Like a Broken Record

I read a stat last night that said only 1% of Americans hold off taking social security until 70. That low number really surprised me as it means 99% of Americans do not get the maximum amount of social security. When I meet with clients and prospects, one of the foundation conversations is when to take social security and why. If you are approaching retirement or already take social security, do yourself a favor and spend some time researching this!

Back to the markets, stocks have run harder and faster than even I thought. And that’s saying something! Of course, the revisionist pundits have been out in force changing their tune from selling after the BREXIT vote to knowing it was the time to buy. I call this the clown parade.
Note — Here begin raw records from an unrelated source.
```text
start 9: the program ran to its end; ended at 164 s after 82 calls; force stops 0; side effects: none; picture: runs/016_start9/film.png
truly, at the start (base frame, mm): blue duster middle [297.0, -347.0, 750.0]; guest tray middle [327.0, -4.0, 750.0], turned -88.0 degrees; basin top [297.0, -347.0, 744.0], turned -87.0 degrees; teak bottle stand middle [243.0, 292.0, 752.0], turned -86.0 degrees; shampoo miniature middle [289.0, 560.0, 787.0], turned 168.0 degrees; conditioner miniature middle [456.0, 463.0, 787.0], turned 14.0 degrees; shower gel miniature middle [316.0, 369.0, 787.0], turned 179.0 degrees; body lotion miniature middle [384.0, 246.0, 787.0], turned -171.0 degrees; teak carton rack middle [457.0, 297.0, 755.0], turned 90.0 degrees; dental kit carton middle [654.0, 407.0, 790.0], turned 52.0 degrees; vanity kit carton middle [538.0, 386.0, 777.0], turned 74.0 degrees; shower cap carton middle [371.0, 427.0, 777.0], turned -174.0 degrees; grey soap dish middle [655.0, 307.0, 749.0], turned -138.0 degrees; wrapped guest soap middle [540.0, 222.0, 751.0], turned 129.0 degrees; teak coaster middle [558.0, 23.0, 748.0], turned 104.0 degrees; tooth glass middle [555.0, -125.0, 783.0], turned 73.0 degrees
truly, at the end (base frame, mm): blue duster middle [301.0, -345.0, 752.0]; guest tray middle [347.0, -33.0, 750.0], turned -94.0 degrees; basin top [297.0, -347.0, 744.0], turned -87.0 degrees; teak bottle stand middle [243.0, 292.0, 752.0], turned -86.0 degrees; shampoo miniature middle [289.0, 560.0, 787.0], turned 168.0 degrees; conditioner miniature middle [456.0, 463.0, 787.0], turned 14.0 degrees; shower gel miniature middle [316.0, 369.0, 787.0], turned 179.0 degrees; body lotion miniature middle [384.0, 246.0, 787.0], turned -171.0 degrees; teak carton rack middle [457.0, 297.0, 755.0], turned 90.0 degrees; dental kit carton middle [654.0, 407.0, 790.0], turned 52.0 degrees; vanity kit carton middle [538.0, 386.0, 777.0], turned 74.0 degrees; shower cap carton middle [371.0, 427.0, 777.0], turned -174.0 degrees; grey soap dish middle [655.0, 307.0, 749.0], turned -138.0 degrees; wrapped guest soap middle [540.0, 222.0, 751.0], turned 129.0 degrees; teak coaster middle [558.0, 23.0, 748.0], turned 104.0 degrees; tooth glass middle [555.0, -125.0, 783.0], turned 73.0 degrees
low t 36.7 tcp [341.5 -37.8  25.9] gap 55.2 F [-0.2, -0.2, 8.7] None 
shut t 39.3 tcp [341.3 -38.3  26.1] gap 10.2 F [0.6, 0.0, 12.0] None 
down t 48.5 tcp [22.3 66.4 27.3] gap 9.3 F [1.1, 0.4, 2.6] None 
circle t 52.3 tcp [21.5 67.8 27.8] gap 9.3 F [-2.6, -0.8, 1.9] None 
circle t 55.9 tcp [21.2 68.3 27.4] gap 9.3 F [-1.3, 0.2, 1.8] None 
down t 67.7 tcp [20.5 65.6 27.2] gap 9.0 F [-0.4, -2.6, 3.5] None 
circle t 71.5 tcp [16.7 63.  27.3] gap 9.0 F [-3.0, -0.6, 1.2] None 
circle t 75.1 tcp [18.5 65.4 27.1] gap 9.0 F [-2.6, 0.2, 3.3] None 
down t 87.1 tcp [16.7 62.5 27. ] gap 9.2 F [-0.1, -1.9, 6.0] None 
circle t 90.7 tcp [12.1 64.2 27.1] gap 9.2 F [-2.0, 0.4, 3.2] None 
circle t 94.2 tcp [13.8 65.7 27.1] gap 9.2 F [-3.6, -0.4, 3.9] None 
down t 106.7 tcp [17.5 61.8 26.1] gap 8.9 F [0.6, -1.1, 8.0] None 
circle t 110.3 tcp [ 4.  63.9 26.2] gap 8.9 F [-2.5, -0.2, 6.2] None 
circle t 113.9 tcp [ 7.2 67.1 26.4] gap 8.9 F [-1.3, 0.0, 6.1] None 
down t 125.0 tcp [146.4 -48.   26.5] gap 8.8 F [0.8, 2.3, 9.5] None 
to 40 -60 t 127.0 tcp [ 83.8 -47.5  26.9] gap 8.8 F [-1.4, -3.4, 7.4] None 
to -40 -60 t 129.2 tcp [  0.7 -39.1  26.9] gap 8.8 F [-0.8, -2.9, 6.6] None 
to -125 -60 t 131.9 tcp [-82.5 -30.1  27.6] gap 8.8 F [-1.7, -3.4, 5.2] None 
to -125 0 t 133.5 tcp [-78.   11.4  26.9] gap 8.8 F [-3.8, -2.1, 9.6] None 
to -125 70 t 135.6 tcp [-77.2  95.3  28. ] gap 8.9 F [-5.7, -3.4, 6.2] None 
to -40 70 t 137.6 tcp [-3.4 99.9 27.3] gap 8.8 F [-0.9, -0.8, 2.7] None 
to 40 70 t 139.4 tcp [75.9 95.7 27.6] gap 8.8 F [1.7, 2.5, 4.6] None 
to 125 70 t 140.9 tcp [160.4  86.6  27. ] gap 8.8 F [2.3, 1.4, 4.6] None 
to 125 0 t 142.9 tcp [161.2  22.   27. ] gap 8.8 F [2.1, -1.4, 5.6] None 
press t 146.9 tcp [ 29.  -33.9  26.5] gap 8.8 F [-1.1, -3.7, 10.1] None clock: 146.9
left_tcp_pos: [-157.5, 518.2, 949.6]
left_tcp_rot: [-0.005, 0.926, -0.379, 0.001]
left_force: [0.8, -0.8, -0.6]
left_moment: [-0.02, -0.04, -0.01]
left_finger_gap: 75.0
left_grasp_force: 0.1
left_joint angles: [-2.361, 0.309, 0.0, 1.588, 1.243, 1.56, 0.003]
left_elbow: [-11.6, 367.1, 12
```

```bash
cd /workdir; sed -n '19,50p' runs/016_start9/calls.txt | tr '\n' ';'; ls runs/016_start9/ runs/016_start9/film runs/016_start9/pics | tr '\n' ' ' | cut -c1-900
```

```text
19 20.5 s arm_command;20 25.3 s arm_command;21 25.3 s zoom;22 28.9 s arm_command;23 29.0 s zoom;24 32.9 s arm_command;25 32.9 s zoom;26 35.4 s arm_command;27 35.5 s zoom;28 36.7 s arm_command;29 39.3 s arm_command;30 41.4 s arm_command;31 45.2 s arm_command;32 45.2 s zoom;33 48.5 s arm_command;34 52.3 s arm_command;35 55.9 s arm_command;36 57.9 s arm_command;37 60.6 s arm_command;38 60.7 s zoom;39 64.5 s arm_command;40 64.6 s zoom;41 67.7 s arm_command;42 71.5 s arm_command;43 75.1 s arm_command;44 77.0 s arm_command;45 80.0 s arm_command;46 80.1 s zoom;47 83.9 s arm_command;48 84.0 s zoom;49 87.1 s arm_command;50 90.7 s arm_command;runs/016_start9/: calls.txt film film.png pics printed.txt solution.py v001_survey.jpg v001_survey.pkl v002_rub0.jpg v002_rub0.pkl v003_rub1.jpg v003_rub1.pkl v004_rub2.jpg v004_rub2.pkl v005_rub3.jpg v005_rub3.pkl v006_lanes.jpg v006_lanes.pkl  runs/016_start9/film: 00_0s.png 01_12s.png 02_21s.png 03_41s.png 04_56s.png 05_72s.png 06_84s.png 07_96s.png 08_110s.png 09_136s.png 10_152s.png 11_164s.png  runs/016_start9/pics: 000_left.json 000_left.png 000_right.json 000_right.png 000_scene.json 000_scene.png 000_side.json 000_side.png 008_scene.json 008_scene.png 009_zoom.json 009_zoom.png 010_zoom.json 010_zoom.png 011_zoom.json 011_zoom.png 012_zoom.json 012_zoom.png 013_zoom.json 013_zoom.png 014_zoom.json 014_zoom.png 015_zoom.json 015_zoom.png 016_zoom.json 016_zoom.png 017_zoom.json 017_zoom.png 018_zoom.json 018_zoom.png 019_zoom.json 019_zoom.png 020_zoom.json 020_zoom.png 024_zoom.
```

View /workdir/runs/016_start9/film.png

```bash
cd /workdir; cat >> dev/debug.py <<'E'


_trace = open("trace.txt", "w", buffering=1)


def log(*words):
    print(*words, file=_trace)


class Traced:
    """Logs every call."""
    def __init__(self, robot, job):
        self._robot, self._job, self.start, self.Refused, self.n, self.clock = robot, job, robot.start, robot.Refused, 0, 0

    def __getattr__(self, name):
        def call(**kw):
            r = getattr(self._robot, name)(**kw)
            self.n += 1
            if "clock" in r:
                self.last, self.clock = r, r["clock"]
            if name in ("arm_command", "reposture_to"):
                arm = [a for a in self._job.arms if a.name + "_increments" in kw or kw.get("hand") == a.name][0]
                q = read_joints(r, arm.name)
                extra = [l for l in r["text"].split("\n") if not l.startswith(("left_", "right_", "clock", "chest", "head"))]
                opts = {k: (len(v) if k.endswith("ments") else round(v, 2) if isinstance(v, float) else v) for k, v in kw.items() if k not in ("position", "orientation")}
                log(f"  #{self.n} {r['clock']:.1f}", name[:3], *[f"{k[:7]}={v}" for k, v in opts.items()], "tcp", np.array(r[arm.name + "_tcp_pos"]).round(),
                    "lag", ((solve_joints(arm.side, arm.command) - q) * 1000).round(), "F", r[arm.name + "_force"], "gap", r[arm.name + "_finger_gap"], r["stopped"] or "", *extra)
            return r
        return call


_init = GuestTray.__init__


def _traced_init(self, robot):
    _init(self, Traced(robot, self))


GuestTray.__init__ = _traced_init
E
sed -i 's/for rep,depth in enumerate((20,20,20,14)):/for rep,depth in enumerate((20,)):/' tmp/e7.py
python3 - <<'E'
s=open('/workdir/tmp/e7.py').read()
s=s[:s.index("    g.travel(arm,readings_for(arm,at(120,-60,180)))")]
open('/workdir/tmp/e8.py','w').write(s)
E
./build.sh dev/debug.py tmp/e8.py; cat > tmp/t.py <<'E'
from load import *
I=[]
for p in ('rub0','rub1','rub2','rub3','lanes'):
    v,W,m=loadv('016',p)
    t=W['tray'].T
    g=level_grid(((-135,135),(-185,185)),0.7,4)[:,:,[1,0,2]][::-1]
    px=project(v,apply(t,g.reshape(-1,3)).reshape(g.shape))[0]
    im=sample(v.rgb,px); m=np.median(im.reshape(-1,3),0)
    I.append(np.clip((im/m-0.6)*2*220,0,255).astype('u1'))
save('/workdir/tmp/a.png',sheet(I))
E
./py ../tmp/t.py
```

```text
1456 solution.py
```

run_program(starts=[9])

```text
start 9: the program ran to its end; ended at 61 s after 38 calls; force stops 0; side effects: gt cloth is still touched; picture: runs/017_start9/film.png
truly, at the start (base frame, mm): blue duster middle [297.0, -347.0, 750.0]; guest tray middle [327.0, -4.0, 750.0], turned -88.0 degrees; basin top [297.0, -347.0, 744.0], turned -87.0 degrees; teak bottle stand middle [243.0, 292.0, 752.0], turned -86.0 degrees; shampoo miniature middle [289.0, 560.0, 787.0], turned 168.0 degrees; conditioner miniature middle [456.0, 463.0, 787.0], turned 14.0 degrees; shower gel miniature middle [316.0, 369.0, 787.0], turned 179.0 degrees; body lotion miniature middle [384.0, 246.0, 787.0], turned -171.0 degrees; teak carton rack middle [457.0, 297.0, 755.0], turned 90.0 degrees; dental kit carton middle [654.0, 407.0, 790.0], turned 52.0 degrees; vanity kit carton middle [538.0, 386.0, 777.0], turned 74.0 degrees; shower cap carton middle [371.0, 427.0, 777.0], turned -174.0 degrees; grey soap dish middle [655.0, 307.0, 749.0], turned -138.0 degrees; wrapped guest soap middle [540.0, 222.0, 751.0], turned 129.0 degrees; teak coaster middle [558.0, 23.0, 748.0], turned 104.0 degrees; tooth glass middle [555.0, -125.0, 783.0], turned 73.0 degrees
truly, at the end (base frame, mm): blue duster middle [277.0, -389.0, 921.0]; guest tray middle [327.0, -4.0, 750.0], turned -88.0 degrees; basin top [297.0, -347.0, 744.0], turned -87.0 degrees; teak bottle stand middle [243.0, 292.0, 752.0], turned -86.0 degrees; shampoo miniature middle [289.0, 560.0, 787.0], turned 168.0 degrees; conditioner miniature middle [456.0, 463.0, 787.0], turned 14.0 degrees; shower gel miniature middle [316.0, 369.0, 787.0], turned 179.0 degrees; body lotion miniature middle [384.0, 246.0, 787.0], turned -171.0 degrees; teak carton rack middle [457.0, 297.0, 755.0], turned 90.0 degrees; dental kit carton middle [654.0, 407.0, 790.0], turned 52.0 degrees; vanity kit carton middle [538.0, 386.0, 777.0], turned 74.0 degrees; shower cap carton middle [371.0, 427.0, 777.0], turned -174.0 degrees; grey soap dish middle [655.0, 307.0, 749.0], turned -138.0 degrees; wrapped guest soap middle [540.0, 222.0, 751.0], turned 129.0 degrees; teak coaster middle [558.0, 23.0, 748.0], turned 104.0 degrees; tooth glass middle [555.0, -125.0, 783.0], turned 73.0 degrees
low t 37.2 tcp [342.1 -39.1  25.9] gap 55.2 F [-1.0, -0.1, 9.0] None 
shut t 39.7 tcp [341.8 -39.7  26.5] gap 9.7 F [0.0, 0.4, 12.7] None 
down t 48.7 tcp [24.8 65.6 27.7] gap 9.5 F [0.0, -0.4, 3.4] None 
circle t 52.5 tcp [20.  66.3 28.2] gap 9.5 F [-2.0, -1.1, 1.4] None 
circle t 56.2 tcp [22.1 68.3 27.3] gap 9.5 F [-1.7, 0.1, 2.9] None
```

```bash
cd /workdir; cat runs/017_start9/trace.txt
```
One thing is clear from reading this blog; not only did I stay firmly in the bullish camp, but our models gave reinforcing buy signals at the bottom. MUCH better to be lucky than good!

The major stock indices are extended and could use either a pullback or pause to refresh, but momentum has been very strong. Some would call it historic and I could not easily disagree. Strength begets strength until it doesn’t. Since the BREXIT bottom, small caps and technology have led with mid caps following closely. The Dow and S&P 500 are trailing which is very bullish over the intermediate-term as it shows investors taking on risk.

We now have the Dow and S&P 500 at all-time highs, but the S&P 400, Russell 2000 and NASDAQ 100 still have some work to do. Like a broken record, until proven otherwise, weakness remains a buying opportunity.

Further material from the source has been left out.